The closest we might get to a more accurate description is provided by market prices. Though incomplete by themselves, they are derived of the same dispersed knowledge of actual conditions. The bond market by its nature and its history is one of the best sources of information.

The specific issue is, as always, opportunity. An economy’s monetary circumstances will always be described first in those terms. As Keynes proposed for consumers, it is opportunity that dictates liquidity preferences; without it, economic and even financial agents will hoard money, near-money substitutes, as well as highly liquid instruments like UST’s.

This relationship between interest rates and the hidden economic money condition was first stated by Knut Wicksell in his theorizing about a natural interest rate.

In good times, when trade is brisk, the rate of profit is high, and, what is of great consequence, is generally expected to remain high; in periods of depression it is low, and expected to remain low. The rate of interest on money follows, no doubt, the same course.

Milton Friedman much later stated it plainly as the interest rate fallacy. You can have all the central bank statistics you want claiming that money supply is “loose”, but if interest rates behave as Wicksell and Friedman ably described then in actuality the unobservable monetary condition in the real economy must be contrary to those numbers.

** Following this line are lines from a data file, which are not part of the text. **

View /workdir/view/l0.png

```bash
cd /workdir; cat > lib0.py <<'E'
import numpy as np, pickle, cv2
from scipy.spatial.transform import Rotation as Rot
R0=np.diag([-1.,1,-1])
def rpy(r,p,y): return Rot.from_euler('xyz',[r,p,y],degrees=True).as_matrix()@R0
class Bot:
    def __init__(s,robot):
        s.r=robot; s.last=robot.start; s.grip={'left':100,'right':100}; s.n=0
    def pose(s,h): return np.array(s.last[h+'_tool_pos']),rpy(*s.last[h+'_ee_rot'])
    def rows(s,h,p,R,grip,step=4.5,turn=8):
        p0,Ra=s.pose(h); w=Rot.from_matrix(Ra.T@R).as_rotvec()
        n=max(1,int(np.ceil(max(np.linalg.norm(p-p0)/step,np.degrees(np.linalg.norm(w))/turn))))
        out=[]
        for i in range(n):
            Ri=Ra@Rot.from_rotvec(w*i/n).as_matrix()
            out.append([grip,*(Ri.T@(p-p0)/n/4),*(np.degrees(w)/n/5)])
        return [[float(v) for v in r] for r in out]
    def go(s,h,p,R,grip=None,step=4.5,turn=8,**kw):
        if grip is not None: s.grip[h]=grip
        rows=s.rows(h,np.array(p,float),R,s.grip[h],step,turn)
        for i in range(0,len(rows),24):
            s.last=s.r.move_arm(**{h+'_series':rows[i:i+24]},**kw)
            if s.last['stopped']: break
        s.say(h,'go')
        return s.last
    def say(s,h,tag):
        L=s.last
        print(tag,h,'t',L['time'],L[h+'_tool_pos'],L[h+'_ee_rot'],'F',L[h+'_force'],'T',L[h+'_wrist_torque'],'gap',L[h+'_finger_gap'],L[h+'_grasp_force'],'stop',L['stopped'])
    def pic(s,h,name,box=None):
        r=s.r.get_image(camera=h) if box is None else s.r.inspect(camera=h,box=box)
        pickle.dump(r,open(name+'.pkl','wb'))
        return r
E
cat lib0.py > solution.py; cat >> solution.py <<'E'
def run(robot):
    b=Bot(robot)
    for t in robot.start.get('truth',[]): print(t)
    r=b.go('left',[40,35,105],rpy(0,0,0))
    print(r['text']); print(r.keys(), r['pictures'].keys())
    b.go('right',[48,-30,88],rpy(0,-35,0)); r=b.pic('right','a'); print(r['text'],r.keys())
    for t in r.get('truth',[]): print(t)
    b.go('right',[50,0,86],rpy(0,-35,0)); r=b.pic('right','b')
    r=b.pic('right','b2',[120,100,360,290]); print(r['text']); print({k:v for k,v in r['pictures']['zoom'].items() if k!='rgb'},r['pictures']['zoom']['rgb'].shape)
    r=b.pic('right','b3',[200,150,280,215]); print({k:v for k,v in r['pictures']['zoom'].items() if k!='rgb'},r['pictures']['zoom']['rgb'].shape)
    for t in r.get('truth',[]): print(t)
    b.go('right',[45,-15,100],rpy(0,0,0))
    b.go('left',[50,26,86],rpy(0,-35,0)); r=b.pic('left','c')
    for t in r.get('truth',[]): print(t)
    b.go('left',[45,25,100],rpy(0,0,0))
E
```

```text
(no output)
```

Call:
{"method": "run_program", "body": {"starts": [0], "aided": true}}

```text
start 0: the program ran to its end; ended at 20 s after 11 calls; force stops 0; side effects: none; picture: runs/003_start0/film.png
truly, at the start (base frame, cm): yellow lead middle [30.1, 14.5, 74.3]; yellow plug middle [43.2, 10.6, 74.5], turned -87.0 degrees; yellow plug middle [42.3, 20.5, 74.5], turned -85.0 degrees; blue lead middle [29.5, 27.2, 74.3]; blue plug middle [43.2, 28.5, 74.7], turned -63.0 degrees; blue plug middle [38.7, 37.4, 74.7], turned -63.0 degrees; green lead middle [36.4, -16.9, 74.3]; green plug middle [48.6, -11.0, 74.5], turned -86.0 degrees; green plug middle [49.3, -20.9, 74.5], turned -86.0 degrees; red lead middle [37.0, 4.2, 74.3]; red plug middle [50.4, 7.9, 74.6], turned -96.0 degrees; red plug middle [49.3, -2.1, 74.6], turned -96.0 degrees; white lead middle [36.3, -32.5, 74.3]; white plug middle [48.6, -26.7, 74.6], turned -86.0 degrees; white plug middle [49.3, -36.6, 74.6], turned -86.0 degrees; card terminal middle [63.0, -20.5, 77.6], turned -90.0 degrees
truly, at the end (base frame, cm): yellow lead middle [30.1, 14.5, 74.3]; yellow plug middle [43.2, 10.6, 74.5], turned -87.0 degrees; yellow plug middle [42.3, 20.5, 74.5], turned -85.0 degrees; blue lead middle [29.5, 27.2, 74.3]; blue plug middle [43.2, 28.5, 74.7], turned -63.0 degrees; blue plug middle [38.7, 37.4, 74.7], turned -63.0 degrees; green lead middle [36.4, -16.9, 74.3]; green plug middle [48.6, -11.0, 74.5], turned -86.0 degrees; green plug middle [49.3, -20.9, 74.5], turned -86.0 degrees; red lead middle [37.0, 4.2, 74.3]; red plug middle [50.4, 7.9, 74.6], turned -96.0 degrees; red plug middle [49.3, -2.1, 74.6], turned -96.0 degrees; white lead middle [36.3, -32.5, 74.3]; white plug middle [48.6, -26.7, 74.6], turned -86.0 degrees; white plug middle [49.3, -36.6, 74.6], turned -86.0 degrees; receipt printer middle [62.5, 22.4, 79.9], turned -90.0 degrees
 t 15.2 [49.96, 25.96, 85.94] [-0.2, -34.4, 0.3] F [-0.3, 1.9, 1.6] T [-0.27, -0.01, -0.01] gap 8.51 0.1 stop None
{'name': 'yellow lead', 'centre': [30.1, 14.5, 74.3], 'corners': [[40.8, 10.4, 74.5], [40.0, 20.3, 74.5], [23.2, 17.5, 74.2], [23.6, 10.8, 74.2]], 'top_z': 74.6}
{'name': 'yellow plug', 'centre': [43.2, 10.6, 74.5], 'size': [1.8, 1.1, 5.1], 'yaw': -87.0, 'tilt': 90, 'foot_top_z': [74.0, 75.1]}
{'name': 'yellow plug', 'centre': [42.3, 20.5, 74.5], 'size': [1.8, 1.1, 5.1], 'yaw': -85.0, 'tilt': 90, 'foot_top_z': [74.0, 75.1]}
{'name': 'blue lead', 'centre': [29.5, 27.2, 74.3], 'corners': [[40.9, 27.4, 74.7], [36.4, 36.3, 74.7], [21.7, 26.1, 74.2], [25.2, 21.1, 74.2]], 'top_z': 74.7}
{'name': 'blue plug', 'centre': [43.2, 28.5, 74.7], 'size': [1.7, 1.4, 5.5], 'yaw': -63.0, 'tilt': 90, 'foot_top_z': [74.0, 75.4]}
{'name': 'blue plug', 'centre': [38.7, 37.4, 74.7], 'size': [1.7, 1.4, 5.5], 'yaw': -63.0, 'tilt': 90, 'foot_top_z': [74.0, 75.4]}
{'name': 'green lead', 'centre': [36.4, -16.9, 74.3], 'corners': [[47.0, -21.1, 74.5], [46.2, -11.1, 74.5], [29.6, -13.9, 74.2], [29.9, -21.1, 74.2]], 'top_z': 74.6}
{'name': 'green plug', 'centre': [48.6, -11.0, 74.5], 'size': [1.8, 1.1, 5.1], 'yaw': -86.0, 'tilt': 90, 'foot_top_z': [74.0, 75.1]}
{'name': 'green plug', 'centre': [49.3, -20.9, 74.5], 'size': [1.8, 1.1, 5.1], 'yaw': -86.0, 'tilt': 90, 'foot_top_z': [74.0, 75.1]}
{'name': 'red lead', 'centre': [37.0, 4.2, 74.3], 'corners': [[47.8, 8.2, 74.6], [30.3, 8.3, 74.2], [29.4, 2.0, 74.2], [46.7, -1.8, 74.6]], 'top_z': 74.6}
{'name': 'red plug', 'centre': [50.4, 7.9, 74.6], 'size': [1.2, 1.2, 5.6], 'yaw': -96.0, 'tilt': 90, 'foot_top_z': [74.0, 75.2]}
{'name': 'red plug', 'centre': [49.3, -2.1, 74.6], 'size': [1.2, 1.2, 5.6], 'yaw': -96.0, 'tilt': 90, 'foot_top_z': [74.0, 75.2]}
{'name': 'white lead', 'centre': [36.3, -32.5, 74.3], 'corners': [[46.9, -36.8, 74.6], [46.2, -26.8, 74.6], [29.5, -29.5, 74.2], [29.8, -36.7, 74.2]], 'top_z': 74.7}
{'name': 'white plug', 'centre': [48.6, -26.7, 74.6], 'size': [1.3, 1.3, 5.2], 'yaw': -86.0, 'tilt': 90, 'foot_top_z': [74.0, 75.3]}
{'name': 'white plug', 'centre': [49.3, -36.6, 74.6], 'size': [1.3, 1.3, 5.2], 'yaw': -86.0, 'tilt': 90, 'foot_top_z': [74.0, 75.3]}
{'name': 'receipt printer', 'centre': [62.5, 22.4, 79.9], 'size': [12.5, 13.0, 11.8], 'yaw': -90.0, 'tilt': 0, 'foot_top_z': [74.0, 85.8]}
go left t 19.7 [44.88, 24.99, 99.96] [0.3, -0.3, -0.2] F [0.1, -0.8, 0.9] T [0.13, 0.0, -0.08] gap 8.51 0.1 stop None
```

In the 21st century this may seem instead a settled affair. The Federal Reserve dictates dollars, full stop. In truth, however, the Fed does nothing of the kind. The textbook all say that open market operations are the key to money stock, but it just hasn’t been the case if a very, very long time. This is a condition which past officials have from time to time fully admitted. Most people never much paid attention to what were and are treated as at most philosophical digressions.